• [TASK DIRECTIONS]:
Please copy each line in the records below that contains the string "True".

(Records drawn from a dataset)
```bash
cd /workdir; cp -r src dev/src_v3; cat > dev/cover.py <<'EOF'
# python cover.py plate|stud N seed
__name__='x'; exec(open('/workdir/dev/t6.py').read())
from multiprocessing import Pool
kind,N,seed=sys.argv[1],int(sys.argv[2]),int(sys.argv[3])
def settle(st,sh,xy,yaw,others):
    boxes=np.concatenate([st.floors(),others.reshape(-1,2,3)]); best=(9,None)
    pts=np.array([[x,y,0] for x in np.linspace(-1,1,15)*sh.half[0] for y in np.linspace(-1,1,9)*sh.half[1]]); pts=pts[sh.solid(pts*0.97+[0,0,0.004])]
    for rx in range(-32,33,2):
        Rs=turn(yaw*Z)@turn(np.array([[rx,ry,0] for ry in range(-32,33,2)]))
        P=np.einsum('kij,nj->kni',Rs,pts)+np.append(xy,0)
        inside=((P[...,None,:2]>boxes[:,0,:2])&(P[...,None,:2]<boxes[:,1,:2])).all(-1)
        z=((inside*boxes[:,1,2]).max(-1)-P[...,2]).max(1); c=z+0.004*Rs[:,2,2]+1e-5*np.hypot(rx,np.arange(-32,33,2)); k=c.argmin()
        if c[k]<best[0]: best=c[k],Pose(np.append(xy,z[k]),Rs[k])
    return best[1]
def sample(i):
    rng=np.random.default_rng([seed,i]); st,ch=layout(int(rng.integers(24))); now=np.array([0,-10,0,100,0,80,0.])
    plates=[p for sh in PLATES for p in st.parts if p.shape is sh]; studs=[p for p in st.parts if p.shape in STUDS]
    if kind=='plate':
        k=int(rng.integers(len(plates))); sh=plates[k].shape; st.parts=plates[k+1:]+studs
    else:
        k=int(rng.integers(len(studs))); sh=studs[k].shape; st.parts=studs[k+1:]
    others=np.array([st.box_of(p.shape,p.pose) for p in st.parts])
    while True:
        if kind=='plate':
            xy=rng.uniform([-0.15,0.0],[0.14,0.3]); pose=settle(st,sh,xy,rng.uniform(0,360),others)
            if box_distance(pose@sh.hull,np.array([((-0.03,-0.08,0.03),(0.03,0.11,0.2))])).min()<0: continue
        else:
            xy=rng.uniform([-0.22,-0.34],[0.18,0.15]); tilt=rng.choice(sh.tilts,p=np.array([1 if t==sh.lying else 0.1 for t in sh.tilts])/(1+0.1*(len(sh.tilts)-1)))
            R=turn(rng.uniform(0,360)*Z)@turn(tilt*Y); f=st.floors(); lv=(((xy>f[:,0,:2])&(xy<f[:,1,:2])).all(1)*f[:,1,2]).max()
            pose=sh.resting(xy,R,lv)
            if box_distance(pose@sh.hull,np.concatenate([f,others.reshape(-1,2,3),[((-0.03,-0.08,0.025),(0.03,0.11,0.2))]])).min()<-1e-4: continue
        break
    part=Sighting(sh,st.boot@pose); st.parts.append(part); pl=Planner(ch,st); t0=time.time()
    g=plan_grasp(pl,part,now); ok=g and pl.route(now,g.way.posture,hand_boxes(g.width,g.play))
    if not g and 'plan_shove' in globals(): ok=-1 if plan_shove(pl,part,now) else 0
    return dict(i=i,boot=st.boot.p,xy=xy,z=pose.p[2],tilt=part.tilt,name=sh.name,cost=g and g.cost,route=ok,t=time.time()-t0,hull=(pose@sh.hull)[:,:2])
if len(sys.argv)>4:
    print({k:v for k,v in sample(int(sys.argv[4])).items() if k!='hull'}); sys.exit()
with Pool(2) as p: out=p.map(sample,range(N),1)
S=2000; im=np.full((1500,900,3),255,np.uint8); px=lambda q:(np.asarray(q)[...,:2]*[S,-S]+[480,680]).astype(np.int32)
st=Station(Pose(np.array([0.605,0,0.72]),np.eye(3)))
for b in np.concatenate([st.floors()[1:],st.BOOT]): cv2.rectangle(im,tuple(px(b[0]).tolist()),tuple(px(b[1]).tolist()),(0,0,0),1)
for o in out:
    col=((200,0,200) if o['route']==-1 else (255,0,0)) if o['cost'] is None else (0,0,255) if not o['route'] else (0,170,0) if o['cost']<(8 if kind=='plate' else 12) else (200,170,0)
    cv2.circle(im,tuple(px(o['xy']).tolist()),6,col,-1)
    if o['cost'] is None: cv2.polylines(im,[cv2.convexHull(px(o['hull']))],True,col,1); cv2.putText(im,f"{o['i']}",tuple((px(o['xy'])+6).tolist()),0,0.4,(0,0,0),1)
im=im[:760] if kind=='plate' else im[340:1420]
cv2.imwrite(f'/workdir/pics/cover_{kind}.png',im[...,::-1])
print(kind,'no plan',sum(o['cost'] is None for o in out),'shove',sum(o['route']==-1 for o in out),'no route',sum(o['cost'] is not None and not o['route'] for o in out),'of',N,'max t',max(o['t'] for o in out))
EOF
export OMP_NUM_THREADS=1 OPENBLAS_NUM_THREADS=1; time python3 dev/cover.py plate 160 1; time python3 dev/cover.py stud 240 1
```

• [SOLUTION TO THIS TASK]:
    while True:
    if o['cost'] is None: cv2.polylines(im,[cv2.convexHull(px(o['hull']))],True,col,1); cv2.putText(im,f"{o['i']}",tuple((px(o['xy'])+6).tolist()),0,0.4,(0,0,0),1)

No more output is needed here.